Pilar asked: ‘Is it nice, South Africa, yes?’
He began to talk to her about South Africa. She listened with the pleased attention of a child hearing a story. He enjoyed her naïve but shrewd questions and amused himself by making a kind of exaggerated fairy story of it all.
The return of the proper occupants of the carriage put an end to this diversion. He rose, smiled into her eyes, and made his way out again into the corridor.
As he stood back for a minute in the doorway, to allow an elderly lady to come in, his eyes fell on the label of Pilar’s obviously foreign straw case. He read the name with interest—Miss Pilar Estravados—then as his eye caught the address it widened to incredulity and some other feeling—Gorston Hall, Longdale, Addlesfield.
He half turned, staring at the girl with a new expression—puzzled, resentful, suspicious…He went out into the corridor and stood there smoking a cigarette and frowning to himself…
III
In the big blue and gold drawing-room at Gorston Hall Alfred Lee and Lydia, his wife, sat discussing their plans for Christmas. Alfred was a squarely built man of middle age with a gentle face and mild brown eyes. His voice when he spoke was quiet and precise with a very clear enunciation. His head was sunk into his shoulders and he gave a curious impression of inertia. Lydia, his wife, was an energetic, lean greyhound of a woman. She was amazingly thin, but all her movements had a swift, startled grace about them.
There was no beauty in her careless, haggard face, but it had distinction. Her voice was charming.
Alfred said:
‘Father insists! There’s nothing else to it.’
Lydia controlled a sudden impatient movement.
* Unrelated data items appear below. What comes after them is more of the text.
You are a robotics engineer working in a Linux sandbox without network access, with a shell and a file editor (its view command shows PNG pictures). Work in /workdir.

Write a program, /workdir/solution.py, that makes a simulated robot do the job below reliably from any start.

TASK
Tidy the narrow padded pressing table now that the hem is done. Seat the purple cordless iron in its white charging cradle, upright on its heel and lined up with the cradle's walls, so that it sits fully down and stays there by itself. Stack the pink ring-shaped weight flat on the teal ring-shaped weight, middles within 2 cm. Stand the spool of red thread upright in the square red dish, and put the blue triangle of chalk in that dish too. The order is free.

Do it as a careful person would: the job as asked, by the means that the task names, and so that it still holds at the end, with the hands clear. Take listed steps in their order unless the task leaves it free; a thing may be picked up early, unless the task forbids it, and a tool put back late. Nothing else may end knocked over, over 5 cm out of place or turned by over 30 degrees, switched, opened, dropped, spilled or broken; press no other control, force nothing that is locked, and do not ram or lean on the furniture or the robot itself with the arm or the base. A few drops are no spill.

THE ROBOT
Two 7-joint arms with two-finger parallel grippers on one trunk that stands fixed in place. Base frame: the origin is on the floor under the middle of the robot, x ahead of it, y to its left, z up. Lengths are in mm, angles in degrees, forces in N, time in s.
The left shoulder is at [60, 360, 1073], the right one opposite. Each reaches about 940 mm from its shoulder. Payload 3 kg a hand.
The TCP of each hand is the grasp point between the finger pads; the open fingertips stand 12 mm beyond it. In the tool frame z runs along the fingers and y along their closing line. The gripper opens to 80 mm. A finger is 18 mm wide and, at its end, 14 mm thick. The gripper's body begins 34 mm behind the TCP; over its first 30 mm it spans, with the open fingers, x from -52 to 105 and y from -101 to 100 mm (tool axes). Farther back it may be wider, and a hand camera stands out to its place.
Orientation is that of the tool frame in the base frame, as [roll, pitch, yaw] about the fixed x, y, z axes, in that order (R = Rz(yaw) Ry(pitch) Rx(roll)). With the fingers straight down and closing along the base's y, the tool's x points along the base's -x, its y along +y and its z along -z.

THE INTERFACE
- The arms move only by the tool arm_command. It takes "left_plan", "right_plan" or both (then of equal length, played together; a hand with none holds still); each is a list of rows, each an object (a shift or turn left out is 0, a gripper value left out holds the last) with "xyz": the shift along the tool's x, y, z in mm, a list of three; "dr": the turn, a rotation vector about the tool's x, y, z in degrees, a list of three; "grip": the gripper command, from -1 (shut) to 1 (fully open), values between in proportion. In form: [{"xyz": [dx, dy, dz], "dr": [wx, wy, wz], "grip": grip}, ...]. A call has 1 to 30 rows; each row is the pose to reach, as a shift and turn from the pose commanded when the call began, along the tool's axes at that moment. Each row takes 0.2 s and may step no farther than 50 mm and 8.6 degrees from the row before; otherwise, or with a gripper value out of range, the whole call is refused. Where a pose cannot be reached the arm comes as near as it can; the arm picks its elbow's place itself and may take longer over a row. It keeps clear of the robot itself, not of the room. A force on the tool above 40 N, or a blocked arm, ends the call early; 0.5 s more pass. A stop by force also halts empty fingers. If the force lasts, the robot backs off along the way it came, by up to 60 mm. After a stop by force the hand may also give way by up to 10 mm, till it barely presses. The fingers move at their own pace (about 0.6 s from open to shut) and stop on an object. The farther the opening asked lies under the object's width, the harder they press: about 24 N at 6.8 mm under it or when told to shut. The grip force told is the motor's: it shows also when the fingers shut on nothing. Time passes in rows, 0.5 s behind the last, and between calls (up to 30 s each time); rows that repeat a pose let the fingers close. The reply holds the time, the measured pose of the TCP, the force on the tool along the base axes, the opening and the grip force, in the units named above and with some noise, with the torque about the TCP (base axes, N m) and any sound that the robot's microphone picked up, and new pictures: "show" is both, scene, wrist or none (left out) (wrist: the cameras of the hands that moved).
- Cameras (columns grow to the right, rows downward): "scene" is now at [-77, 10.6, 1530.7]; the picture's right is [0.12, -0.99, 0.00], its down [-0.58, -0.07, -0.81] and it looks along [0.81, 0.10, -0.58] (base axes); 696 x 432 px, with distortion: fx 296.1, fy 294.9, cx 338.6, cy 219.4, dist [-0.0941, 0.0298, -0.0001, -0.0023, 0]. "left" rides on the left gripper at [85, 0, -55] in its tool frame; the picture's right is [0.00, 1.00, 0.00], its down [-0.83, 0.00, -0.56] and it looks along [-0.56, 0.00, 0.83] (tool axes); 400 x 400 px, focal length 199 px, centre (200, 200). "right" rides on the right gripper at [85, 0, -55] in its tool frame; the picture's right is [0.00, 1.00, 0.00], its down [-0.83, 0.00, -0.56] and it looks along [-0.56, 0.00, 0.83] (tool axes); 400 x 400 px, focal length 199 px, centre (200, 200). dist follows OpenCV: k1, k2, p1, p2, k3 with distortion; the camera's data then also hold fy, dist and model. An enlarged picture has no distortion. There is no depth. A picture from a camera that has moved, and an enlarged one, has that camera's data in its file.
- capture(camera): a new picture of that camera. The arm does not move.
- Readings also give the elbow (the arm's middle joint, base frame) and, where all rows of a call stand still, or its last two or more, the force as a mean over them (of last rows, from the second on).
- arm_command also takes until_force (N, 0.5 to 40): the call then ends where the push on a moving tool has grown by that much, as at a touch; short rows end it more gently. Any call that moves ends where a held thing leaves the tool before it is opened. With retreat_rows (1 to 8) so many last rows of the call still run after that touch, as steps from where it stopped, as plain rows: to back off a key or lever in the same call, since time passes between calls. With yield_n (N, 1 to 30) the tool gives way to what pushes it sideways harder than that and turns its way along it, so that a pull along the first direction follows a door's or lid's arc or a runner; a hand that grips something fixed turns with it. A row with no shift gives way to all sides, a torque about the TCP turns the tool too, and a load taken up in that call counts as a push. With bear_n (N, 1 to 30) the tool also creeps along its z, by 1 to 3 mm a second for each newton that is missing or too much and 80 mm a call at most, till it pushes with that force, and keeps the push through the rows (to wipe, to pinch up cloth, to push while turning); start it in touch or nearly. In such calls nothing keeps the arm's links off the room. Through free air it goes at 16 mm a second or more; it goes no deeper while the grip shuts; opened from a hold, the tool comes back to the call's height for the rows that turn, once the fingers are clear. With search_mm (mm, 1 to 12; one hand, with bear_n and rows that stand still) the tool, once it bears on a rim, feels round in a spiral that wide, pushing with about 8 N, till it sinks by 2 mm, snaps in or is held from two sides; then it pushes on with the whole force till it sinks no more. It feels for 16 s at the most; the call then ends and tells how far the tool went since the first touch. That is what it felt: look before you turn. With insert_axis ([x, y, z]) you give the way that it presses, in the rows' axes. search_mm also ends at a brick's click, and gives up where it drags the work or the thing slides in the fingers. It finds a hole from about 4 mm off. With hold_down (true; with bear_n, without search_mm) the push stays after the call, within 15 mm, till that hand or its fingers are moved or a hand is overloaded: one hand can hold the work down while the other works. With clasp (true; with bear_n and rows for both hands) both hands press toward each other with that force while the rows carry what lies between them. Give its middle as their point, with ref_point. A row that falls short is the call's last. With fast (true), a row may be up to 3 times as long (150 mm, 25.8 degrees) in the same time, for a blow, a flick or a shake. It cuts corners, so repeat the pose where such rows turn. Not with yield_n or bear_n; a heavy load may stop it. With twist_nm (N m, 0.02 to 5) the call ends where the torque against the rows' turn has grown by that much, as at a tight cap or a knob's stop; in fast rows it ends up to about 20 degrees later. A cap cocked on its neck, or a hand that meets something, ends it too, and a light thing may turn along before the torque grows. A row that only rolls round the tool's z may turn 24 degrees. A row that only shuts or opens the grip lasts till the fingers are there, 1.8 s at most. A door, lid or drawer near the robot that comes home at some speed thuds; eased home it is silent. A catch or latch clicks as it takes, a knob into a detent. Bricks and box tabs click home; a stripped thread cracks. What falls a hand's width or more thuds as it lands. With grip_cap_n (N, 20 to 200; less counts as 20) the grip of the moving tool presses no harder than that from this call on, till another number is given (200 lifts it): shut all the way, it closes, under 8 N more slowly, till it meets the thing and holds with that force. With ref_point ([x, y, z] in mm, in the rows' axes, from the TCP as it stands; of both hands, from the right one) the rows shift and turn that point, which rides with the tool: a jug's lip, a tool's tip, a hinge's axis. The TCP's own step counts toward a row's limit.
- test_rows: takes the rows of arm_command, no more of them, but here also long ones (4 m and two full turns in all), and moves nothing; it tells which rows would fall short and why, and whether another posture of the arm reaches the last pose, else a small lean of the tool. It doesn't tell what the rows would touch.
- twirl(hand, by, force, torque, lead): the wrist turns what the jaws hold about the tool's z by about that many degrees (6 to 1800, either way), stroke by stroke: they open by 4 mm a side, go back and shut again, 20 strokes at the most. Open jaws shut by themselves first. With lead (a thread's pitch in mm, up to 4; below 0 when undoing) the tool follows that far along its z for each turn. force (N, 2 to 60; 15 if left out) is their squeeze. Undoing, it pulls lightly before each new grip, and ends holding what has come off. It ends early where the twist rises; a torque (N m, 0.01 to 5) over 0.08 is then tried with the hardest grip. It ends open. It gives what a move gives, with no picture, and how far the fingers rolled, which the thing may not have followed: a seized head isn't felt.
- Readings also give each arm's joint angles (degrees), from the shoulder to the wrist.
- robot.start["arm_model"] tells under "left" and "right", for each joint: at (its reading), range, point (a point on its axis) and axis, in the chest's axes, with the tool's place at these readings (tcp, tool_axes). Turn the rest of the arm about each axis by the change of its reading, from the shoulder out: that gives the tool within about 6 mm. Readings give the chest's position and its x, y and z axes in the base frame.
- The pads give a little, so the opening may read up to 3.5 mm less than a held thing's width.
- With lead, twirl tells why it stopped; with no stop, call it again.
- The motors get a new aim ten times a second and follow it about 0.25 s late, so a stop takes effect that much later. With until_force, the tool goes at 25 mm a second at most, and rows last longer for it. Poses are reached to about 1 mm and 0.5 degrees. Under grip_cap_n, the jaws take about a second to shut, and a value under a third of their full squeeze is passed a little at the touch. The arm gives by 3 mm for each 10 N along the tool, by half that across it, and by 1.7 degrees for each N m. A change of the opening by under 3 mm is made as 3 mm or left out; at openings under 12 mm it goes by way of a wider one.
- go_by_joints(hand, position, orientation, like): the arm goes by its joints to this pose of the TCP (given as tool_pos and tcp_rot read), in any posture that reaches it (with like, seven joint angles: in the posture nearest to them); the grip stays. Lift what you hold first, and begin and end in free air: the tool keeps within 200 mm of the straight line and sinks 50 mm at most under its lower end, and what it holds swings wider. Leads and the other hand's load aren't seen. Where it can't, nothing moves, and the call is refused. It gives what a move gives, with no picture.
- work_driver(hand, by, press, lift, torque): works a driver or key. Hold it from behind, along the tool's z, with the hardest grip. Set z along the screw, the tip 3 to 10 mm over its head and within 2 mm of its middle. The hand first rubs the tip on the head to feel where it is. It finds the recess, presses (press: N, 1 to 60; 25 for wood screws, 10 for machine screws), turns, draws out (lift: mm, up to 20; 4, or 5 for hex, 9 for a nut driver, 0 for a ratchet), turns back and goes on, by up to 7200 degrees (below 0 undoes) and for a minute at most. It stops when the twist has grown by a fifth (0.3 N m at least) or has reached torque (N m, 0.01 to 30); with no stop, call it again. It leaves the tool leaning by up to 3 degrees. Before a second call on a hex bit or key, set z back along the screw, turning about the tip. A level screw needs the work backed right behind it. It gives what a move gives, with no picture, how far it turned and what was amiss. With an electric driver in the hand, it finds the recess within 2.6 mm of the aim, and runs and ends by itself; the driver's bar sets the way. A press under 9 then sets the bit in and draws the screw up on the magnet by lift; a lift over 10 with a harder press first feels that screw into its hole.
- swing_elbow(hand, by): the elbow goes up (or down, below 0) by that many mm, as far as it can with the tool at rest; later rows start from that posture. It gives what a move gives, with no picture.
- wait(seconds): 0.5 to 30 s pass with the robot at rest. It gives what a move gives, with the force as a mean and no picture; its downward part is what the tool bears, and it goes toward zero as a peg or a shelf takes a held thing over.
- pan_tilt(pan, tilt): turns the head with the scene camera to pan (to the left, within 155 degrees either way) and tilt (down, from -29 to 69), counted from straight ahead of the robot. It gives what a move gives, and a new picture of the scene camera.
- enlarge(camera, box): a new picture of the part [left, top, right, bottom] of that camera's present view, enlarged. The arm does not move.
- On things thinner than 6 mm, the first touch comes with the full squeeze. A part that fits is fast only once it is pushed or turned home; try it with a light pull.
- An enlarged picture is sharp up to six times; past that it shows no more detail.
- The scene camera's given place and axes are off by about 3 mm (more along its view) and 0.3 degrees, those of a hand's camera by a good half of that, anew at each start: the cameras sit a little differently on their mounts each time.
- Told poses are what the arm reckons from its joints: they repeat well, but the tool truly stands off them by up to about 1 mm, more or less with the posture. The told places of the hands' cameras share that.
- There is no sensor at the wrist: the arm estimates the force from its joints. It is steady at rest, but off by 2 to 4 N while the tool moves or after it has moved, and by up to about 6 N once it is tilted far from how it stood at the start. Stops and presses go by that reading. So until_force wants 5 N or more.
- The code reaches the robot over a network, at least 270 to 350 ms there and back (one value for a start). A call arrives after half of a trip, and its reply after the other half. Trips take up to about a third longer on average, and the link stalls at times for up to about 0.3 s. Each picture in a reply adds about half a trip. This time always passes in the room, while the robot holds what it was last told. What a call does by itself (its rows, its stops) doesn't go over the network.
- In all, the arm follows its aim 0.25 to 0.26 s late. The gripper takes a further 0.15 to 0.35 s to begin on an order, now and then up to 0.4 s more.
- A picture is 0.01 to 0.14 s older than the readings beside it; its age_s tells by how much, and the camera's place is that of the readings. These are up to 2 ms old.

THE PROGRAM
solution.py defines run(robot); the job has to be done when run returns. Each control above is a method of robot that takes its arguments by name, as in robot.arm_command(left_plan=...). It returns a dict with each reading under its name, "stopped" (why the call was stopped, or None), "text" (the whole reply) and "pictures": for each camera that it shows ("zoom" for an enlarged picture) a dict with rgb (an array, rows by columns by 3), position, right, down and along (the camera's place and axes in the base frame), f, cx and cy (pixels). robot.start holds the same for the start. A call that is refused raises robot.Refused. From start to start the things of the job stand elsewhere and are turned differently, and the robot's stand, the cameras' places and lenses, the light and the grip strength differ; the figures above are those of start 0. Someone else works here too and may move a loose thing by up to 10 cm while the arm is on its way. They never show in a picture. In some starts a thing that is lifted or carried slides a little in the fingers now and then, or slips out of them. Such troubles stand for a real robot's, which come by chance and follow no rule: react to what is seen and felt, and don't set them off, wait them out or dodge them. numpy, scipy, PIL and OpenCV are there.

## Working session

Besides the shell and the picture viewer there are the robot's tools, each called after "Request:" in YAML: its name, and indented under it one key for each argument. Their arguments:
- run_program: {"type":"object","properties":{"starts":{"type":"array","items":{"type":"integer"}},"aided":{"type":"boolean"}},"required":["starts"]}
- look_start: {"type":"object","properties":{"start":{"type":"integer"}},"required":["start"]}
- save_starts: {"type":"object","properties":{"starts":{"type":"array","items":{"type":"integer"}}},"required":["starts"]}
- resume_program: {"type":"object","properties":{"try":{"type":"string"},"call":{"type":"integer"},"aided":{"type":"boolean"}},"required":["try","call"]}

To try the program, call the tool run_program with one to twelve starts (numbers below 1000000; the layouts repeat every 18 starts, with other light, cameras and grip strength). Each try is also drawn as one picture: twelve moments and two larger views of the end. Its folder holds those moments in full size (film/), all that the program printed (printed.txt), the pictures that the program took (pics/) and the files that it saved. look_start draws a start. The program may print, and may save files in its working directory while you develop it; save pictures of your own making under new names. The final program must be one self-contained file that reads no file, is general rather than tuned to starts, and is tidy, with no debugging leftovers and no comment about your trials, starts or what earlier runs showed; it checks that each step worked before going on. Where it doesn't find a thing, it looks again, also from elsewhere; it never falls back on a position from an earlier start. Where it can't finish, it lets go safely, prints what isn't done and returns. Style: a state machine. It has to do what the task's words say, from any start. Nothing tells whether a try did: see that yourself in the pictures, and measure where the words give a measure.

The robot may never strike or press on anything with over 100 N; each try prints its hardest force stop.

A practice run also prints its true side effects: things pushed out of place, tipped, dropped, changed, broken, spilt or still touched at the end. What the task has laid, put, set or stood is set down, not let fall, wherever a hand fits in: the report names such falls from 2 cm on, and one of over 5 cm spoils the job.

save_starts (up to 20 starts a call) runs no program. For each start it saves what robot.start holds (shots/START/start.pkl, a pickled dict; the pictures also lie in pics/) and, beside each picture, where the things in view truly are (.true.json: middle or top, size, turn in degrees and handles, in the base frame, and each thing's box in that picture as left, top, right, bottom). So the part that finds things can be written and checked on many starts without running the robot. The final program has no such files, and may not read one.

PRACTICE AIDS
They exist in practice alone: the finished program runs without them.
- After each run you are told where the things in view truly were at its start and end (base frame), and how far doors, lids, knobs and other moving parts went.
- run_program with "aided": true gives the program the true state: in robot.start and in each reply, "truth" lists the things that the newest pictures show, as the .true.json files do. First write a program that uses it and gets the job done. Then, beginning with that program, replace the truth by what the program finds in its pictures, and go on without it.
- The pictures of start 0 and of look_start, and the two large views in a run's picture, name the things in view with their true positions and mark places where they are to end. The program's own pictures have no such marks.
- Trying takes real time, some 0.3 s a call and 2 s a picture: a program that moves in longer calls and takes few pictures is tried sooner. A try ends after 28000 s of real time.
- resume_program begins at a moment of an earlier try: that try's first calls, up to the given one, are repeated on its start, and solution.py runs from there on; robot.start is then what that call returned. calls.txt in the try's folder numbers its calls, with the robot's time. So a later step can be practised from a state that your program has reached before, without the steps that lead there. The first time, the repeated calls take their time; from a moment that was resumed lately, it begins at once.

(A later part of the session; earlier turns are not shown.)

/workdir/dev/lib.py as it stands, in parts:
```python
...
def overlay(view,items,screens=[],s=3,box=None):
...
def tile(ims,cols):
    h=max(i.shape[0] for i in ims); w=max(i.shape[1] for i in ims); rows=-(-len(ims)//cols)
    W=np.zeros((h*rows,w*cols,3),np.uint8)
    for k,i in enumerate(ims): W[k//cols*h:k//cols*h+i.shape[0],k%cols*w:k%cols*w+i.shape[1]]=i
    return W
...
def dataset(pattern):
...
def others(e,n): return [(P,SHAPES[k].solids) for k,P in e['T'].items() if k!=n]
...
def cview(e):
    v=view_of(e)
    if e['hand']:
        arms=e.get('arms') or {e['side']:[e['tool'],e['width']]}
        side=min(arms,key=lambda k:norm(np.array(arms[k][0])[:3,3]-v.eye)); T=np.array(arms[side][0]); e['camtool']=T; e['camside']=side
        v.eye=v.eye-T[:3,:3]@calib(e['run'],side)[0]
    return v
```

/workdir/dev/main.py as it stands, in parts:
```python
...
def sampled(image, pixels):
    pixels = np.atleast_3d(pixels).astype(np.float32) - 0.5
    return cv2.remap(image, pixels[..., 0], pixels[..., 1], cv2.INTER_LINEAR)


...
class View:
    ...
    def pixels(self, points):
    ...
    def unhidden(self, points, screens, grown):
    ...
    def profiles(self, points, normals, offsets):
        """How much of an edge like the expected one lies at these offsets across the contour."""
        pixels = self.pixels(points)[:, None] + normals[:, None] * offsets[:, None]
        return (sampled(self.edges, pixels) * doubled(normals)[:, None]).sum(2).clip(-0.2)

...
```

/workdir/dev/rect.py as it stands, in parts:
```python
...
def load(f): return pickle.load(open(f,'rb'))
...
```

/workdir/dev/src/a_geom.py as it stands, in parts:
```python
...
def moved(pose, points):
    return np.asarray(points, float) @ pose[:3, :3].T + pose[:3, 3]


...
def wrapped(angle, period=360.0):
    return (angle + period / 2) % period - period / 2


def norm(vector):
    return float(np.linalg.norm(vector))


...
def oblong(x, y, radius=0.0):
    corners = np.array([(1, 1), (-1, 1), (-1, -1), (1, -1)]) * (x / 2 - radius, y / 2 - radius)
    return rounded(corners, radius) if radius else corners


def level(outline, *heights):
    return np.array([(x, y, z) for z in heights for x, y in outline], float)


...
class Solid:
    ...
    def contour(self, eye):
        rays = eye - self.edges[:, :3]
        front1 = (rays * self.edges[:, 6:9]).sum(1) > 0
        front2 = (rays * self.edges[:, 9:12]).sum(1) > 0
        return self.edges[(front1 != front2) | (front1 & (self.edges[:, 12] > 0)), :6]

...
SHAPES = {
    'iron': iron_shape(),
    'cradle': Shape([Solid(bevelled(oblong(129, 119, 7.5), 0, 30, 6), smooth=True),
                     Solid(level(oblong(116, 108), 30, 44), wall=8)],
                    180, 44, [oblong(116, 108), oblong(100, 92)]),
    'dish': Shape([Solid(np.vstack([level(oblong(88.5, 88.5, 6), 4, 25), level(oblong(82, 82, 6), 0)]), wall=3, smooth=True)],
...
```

She said:
‘Must you always give in to him?’
‘He’s a very old man, my dear—’
‘Oh, I know—I know!’
‘He expects to have his own way.’
Lydia said dryly:
‘Naturally, since he has always had it! But some time or other, Alfred, you will have to make a stand.’
‘What do you mean, Lydia?’
He stared at her, so palpably upset and startled, that for a moment she bit her lip and seemed doubtful whether to go on.
Alfred Lee repeated:
‘What do you mean, Lydia?’
She shrugged her thin, graceful shoulders.
She said, trying to choose her words cautiously:
‘Your father is—inclined to be—tyrannical—’
‘He’s old.’
‘And will grow older. And consequently more tyrannical. Where will it end? Already he dictates our lives to us completely. We can’t make a plan of our own! If we do, it is always liable to be upset.’
Alfred said:
‘Father expects to come first. He is very good to us, remember.’